- Directed by: Allie Light
- Produced by: Irving Saraf
- Cinematography: Irving Saraf
- Edited by: Irving Saraf
- Distributed by: Women Make Movies
- Release date: 1993;
- Running time: 90 minutes
- Country: United States
- Language: English

= Dialogues with Madwomen =

Dialogues with Madwomen is a 1993 documentary by Allie Light focusing on mental illness in women. It was later aired on television on the PBS series POV.

==Synopsis==
In Dialogues with Madwomen, filmmakers Allie Light and Irving Saraf have seven "madwomen" — including Light herself — into telling their stories. Using a mixture of home movies, archival footage of psychiatric wards, re-enactments, and interviews with their subjects, Light and Saraf have created a complex, moving portrait of women in whom depression, schizophrenia, and multiple personalities coexist with powerful, sometimes inspired levels of creativity. Several of the women talk about traumatic experiences like childhood abuse, rape, homelessness and racism. In their stories of therapy, they mention therapist approaches like “One weekend he told me I could go home if I promised to bake a turkey. The next weekend I could go home if I promised to mop all the floors.” Throughout their stories, the participants find different ways to return to everyday life. The movie ends with the information that participant Karen Wong was murdered shortly after the interviews were finished.
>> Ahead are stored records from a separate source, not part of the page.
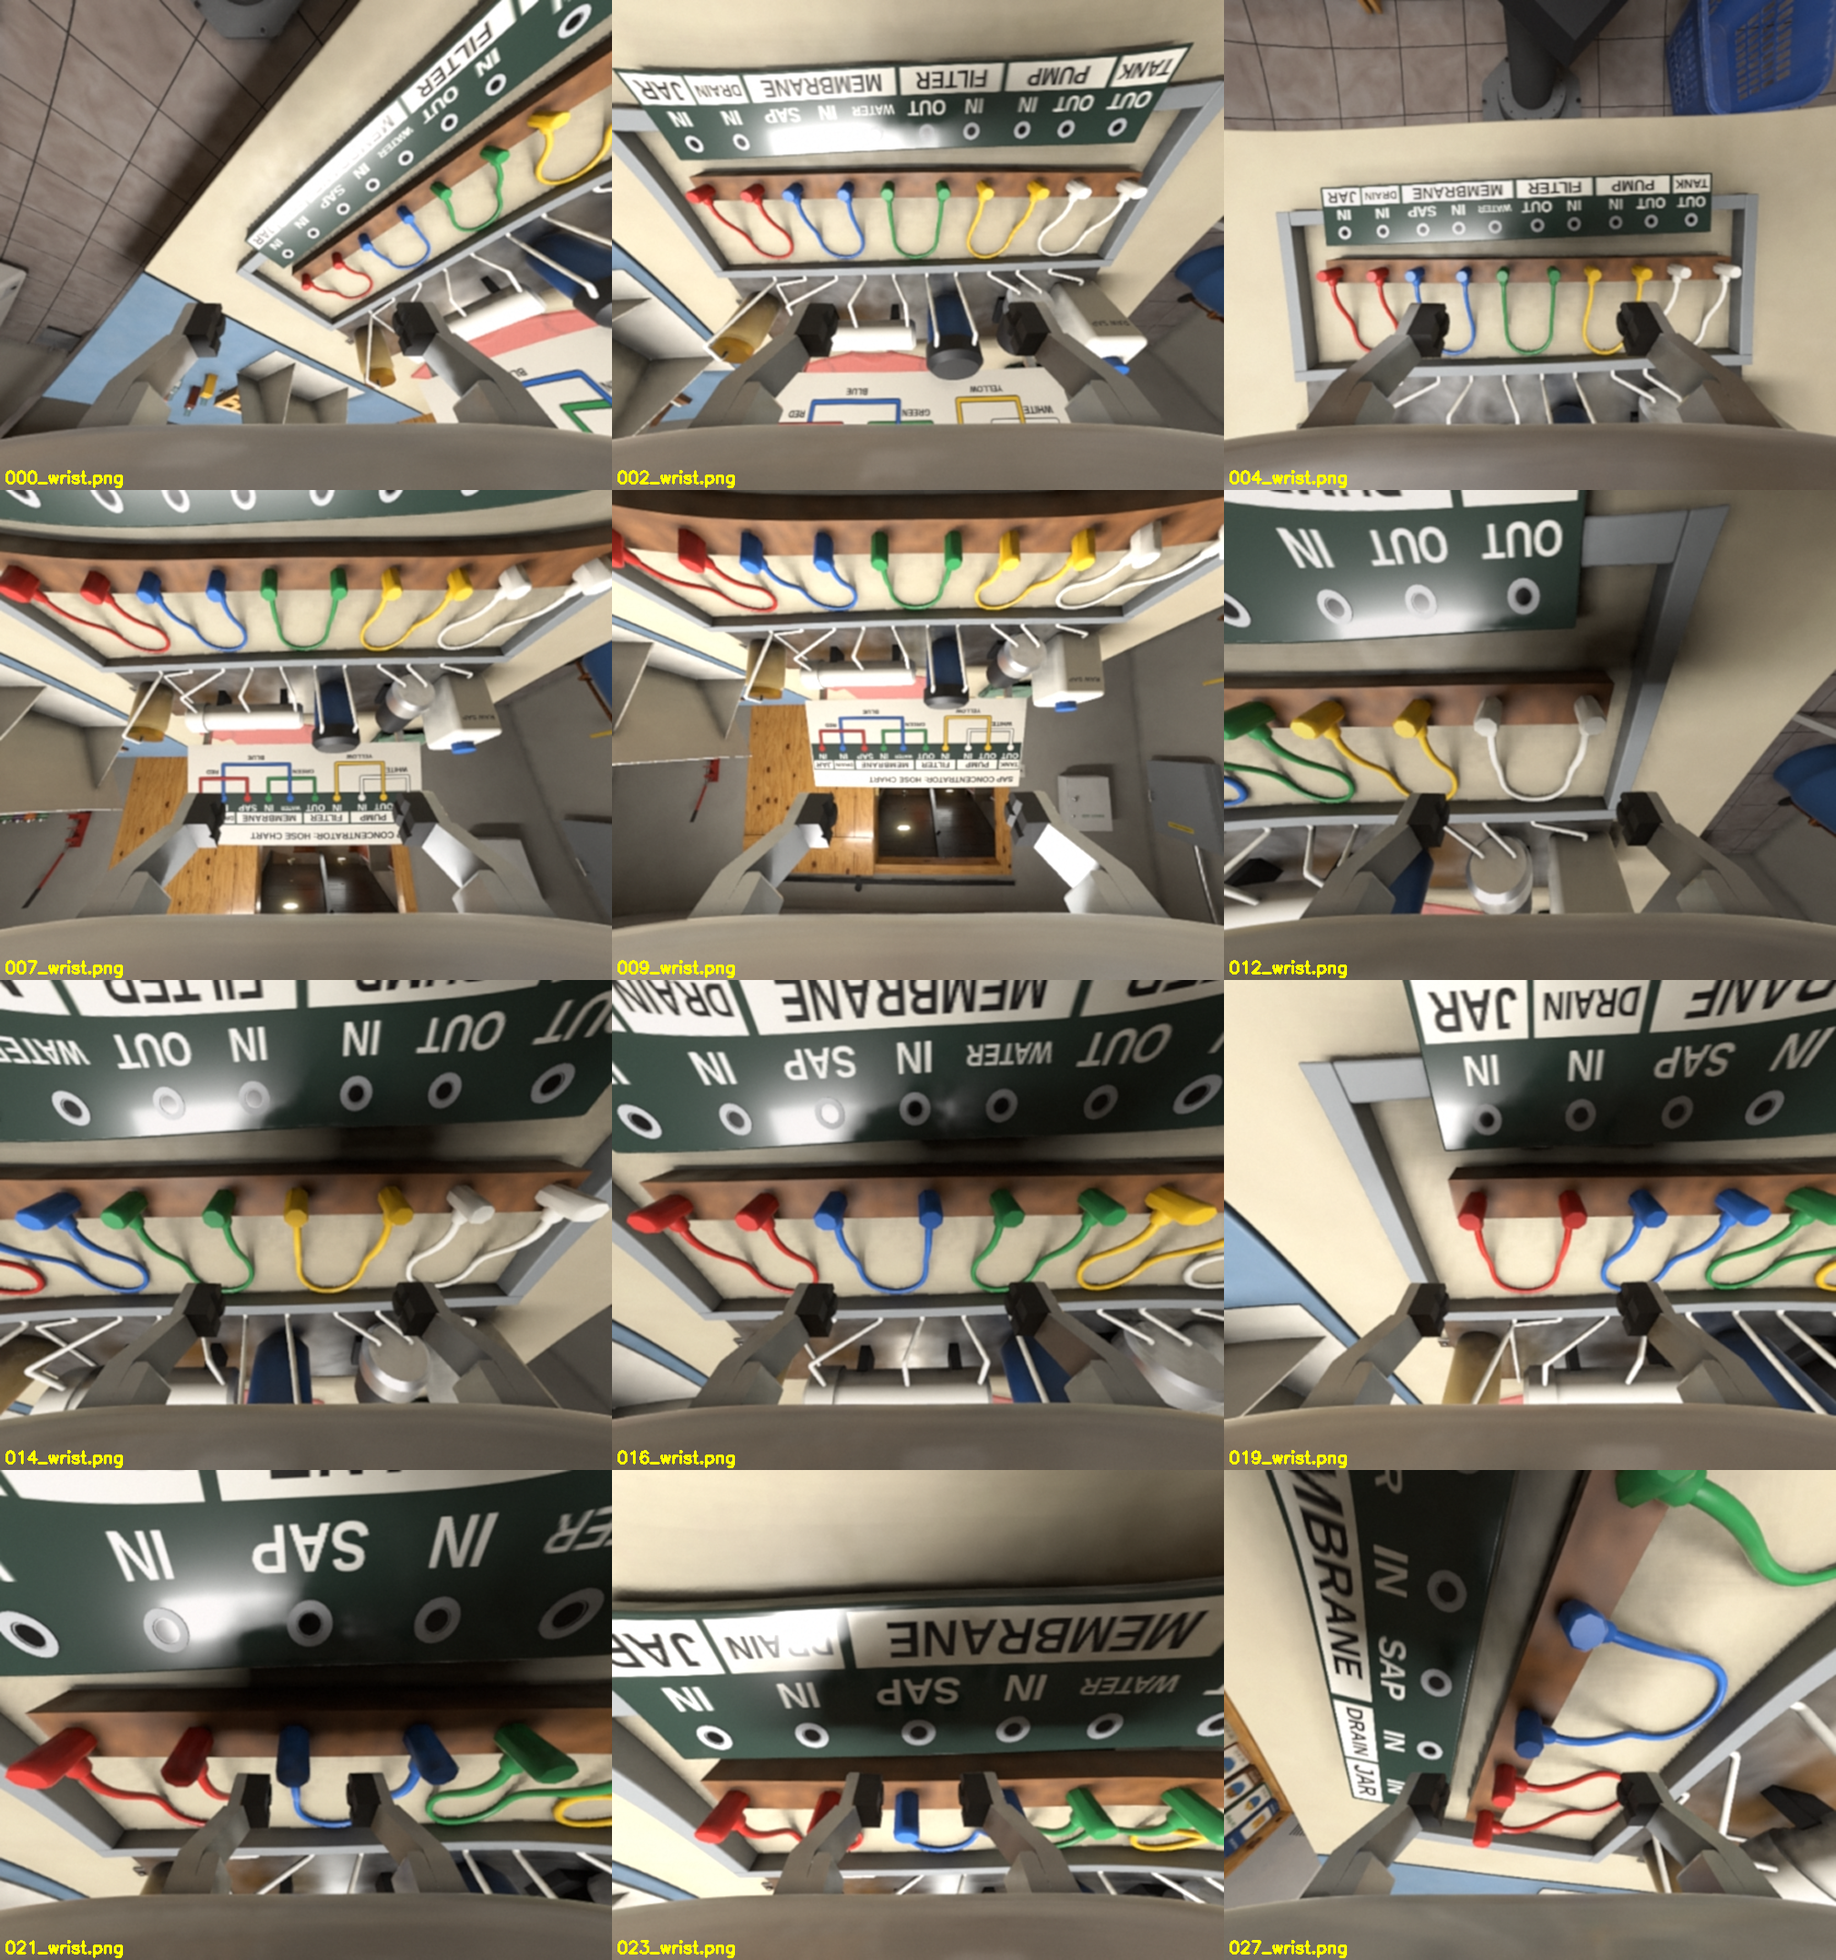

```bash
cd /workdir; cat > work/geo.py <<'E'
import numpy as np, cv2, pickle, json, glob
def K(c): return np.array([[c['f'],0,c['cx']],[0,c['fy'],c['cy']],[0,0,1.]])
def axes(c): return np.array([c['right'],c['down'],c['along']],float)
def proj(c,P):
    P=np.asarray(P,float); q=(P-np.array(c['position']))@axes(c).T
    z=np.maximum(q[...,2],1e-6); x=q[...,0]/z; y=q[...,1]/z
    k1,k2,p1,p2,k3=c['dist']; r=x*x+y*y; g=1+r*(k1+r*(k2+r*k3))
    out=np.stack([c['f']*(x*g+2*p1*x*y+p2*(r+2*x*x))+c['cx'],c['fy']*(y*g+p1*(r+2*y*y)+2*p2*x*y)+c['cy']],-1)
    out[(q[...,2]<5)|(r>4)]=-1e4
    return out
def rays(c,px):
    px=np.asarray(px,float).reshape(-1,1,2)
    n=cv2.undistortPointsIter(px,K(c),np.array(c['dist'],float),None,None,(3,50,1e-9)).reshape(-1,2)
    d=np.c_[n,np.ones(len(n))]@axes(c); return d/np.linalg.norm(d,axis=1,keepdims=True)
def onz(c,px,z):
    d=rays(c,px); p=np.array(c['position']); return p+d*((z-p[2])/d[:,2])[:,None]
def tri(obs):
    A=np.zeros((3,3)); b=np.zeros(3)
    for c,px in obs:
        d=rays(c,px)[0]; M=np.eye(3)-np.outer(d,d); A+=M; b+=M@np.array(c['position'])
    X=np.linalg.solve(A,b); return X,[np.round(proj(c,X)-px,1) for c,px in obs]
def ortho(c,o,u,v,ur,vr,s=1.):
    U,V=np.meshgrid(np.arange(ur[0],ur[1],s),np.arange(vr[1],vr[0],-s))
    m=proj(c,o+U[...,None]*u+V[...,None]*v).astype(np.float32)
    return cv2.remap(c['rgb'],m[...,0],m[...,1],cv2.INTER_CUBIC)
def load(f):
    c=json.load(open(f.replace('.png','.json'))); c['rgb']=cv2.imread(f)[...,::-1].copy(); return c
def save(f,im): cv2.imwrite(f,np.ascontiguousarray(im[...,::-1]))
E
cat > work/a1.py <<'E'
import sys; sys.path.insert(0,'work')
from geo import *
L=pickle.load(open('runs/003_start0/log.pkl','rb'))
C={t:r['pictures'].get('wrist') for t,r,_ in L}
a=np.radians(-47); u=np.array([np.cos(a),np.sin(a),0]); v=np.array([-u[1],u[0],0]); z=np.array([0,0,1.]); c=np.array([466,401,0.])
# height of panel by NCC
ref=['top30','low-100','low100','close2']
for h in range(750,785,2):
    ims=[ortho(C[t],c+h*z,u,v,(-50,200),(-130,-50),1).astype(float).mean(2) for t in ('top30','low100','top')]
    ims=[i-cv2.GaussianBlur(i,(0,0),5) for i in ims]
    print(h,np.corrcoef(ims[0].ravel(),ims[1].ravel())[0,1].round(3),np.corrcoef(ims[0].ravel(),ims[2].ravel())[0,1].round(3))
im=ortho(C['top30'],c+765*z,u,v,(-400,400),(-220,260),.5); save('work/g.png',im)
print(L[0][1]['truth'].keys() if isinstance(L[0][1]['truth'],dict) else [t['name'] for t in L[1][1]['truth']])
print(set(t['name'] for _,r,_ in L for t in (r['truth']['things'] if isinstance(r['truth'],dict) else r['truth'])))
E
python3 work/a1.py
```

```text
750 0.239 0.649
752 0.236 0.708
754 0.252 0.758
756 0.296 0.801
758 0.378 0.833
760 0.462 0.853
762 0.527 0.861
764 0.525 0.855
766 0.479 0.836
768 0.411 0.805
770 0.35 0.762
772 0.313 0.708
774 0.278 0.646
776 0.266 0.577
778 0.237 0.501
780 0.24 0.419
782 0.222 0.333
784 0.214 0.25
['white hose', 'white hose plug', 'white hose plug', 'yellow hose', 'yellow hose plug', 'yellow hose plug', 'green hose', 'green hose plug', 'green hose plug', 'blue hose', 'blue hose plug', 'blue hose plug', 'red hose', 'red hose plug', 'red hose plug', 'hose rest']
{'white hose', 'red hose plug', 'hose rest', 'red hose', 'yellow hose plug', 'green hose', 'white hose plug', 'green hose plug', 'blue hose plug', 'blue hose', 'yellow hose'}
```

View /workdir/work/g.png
The film does not openly criticise circumstances that led to mental health issues, or the ways the women were treated. Their statements stand alone, for the viewer to form their own impression and opinion. No shocking videos or photos are used, the intensity of the stories remains in the words of the participants.

==See also==
- Atypical antipsychotics, which came onto the market after this film was made

==Karen Wong==
In December 2013, a man whose DNA linked him to Karen Wong, one of the seven women in the film, was found guilty and convicted for her murder. His conviction was later overturned.